He told the FT that “universal benefits are part of the badge of citizenship”, otherwise it undermines the welfare state.

I think there is a sort of little truth here lurking in this which I don’t think has properly been exposed which is, probably is part of the long-term strategy of the Tory right to undermine the welfare state,” he told us. “They think we need to turn it into a service just for the poorest.

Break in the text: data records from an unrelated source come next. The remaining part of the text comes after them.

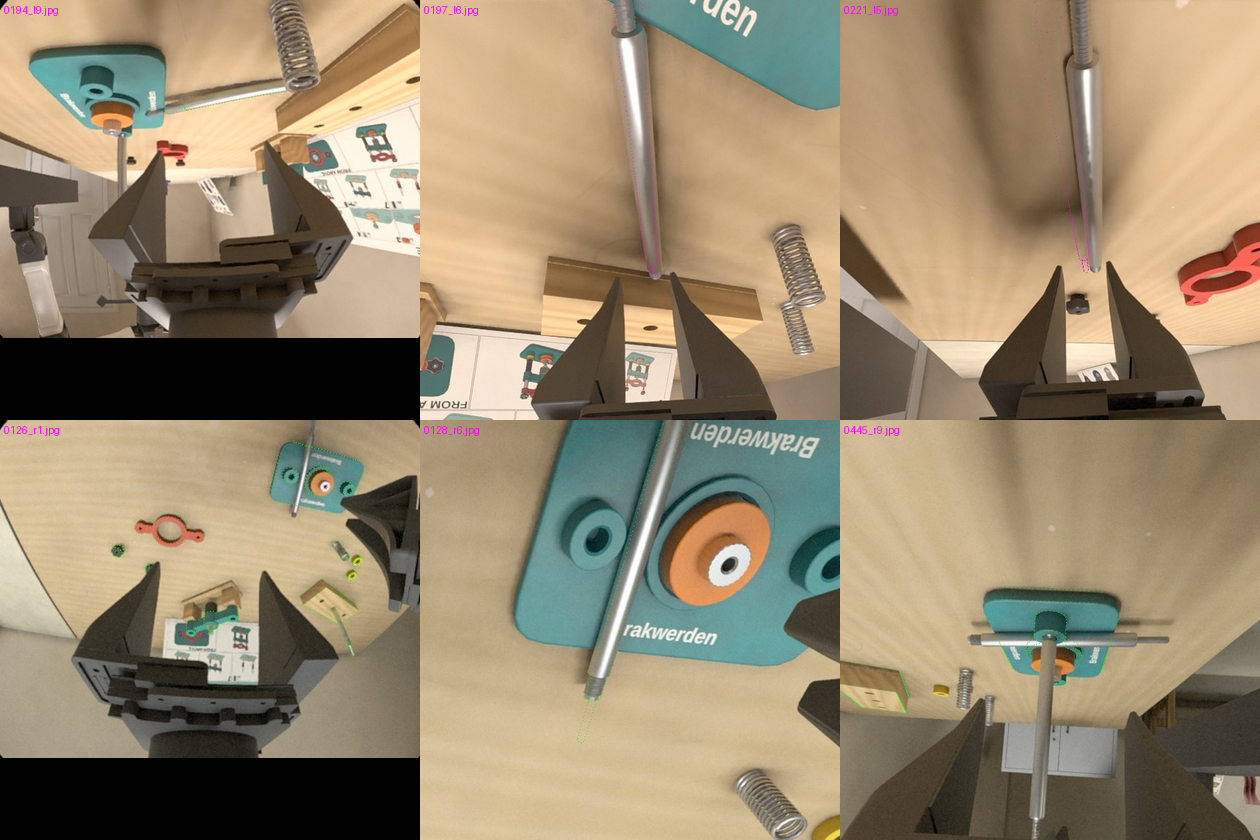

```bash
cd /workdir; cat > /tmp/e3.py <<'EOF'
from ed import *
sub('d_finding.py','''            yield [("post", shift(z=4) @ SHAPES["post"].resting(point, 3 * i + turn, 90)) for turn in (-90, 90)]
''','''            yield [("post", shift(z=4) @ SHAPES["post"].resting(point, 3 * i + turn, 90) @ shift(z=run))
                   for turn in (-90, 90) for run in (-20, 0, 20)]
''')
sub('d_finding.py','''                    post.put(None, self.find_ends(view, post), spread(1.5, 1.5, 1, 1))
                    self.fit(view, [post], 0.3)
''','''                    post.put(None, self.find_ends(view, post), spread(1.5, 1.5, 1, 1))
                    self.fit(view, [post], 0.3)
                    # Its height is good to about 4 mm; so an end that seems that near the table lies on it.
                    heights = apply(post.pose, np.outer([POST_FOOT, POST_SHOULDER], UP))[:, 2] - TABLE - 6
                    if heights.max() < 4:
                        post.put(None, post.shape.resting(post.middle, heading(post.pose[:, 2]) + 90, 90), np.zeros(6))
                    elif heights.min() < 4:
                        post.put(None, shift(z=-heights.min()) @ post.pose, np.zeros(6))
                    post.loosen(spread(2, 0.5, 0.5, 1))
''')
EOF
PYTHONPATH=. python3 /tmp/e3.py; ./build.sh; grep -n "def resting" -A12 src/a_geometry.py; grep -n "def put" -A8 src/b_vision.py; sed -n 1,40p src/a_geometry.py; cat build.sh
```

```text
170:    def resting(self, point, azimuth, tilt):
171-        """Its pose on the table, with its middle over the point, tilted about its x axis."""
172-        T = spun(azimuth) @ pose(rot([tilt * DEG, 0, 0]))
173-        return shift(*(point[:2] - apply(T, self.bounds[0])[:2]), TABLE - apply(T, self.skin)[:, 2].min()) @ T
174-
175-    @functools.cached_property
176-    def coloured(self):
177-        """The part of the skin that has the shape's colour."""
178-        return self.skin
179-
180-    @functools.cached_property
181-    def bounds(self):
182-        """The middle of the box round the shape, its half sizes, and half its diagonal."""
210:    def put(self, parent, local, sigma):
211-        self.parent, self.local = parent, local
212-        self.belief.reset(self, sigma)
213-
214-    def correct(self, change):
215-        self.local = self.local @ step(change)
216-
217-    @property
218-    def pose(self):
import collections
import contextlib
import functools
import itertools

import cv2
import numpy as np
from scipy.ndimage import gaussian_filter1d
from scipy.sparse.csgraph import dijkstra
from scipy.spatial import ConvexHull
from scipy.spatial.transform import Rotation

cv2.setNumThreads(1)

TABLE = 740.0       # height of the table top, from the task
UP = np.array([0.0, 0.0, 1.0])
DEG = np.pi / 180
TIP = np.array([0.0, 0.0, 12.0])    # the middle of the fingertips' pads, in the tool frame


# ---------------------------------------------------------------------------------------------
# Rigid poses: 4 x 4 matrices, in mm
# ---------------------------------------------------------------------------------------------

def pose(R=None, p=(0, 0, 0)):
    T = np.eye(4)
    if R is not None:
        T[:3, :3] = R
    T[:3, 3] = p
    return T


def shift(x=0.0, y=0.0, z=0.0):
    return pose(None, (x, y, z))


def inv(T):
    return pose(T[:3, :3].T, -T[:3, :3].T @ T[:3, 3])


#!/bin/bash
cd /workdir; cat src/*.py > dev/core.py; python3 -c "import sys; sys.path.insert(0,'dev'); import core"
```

And, then, as part of that strategy, we can undermine support for it?

But if you are trying to maintain universal benefits, says the FT’s Jim Pickard, then your welfare bill balloons because you have to pay them out for the relatively wealthier as well as the poorest.

So how would you cut welfare, asks the FT?

I don’t want to be cutting benefits, I want to be cutting the benefit bill.

Good, and an important point to make.

The best way to cut the benefits bill is to focus on lowering unemployment rather than focusing on austerity.

The bizarre thing is, the FT’s Jim Pickard seems to believe there was nothing in the government’s power to influence employment. But this can be refuted.

1) The government could have resisted axing hundreds of thousands of public sector jobs.

2) The government could have considered a stimulus (Obama’s stimulus created over a million jobs) too.

3) It could have stopped hyping austerity, which led to a steep drop in consumer confidence.

4) As some have pointed out on Twitter, building housing would have also helped: it would have stimulated economy while reducing housing benefits bill.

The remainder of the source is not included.